Lewis Bradford Consulting Engineers Ltd were the structural engineering firm on the Tūranga project. The structure consists of large post-tensioned concrete walls with viscous dampers to provide a low damage structural system along with a steel moment resisting frame structure to the perimeter.
Lewis Bradford Consulting Engineers was instrumental in developing a structure that could withstand future potential earthquakes of the magnitude that destroyed many Christchurch buildings in 2011. Tūranga was constructed to very stringent performance criteria, and is designed to sustain minimal structural damage during a large earthquake thanks to an integrated, self-centering mechanism that allows the building to sway and then return to its original position.
Part of the innovative set up is a seismic force-resisting system made up of a series of large-scale concrete walls that can rock and shift to isolate the building from peak earthquake accelerations during a significant seismic event.
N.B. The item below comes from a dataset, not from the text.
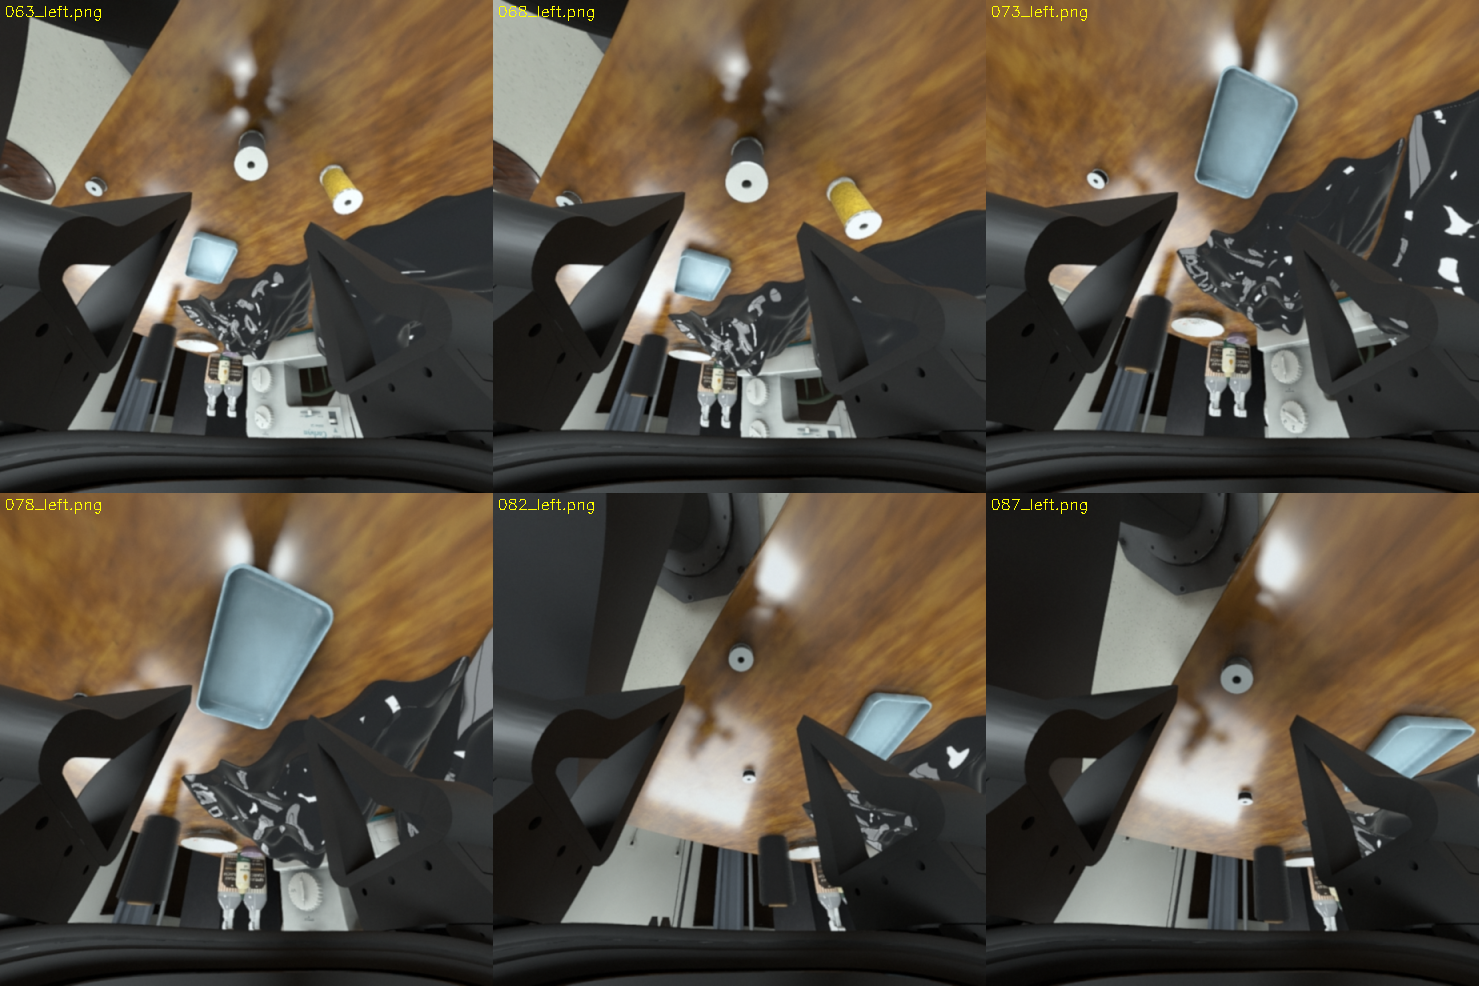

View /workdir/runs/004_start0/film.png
Each wall has high tensile, pre-tensioned steel cables that clamp the wall to the foundations with approximately 1,000 tonnes of force per wall.
The structural engineering and design used in Tūranga has won a number of awards.
- Find out more about the structural engineering on Schmidt Hammer Lassen Architects page about Tūranga
- View Lewis Bradford Consulting Engineers Ltd information on the low damage features of Tūranga [PDF]
- Watch timelapse video of Tūranga under construction
More about the extrusion dampers in Tūranga
Innovative engineering that will minimise damage during a large earthquake has been used in Tūranga. This low-damage structural engineering design, developed by University of Canterbury Associate Professor Geoffrey Rodgers, uses “dampers” to both absorb energy in a big earthquake and prevent building damage.
Tūranga has large extrusion dampers, bolted at key points between the base walls and the foundation to act as motion restraints during an earthquake. Twenty of these one metre-long dampers – each weighing 185 kilograms – have been used.
“Under a low level of shaking, this building will respond just like a fixed base structure,” Associate Professor Rodgers says. “Once you get beyond that low level of shaking, it has been designed to roll and move at the base, but in a controlled way.”